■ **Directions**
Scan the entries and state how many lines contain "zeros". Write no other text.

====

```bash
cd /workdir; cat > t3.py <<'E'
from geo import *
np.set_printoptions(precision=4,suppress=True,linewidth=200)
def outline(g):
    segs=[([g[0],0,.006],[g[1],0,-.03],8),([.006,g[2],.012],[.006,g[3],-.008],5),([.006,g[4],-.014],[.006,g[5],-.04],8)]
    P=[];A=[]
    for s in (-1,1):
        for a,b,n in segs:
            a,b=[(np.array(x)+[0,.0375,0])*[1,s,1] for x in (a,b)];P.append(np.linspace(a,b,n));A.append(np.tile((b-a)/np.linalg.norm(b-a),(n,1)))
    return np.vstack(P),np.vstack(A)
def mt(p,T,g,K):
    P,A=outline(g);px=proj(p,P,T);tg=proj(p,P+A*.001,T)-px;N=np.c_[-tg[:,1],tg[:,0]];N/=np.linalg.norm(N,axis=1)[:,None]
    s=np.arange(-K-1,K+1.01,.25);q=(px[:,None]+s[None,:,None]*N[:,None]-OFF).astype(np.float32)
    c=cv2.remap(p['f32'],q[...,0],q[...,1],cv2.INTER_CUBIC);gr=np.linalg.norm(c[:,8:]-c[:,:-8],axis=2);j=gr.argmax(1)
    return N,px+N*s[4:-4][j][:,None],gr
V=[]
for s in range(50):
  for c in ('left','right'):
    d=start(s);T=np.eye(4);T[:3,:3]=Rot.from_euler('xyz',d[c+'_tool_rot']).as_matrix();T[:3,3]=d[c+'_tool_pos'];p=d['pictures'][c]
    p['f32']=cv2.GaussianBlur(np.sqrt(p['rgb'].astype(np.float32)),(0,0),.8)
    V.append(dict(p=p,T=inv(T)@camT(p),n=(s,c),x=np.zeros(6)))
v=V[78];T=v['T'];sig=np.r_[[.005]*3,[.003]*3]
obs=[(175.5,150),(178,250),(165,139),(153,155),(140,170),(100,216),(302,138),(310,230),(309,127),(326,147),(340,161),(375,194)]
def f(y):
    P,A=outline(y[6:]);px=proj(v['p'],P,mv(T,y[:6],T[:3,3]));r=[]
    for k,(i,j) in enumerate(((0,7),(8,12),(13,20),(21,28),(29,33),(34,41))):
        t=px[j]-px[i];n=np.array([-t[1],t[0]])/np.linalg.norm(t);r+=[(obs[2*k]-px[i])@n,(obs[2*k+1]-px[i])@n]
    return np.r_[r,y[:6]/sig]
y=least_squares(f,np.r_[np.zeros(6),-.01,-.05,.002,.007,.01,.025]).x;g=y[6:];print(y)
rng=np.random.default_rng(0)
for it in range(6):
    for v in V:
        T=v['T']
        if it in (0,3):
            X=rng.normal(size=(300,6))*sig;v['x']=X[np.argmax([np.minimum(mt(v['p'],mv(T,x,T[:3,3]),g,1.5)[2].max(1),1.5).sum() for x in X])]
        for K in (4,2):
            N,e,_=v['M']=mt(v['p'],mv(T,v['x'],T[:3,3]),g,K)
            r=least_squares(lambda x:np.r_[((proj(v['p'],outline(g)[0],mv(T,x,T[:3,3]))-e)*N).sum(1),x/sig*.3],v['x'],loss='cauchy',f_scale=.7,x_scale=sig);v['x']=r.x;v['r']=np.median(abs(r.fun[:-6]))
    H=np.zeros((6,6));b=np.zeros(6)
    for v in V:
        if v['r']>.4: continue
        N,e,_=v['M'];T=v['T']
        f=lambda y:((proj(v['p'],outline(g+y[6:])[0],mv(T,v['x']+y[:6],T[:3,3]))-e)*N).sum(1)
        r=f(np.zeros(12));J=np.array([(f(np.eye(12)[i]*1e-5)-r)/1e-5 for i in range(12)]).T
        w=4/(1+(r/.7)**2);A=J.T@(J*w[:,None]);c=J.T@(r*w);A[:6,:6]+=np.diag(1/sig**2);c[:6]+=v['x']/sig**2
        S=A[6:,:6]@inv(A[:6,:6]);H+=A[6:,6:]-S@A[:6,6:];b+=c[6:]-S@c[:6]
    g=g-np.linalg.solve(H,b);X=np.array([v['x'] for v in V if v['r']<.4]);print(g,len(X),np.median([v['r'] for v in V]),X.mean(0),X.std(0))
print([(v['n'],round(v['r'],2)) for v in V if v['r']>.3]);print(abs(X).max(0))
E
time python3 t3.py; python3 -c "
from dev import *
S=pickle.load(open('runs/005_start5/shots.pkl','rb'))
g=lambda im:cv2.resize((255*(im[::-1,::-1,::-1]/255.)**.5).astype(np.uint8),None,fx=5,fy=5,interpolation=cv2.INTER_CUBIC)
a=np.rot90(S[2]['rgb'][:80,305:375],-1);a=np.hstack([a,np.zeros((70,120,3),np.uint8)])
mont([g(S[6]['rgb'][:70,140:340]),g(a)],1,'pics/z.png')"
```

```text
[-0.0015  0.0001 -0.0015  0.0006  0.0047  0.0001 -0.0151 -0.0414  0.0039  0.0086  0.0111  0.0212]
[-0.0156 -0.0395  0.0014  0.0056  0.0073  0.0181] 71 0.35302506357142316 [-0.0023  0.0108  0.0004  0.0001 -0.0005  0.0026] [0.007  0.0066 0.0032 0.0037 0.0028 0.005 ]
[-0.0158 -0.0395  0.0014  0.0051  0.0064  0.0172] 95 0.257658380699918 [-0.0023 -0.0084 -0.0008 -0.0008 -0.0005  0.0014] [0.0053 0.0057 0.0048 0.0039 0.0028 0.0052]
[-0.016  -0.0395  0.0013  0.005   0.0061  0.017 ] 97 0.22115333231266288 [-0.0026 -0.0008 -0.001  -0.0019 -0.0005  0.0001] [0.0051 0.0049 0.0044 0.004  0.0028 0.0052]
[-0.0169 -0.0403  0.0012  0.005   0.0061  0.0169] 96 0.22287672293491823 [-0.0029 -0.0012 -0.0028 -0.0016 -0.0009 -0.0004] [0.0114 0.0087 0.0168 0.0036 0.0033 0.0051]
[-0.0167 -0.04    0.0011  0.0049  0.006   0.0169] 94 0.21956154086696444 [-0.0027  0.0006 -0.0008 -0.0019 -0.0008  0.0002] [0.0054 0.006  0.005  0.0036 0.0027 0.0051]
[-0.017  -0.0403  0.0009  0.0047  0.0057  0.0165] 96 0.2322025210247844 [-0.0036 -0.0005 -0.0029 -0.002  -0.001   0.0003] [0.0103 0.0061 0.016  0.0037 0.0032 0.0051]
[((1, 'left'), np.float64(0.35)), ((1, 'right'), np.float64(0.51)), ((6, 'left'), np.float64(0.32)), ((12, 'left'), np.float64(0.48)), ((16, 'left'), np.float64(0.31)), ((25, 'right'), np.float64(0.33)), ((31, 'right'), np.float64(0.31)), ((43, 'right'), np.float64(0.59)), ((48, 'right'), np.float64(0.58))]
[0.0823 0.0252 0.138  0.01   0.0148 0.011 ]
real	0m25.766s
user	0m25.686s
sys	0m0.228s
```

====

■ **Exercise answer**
5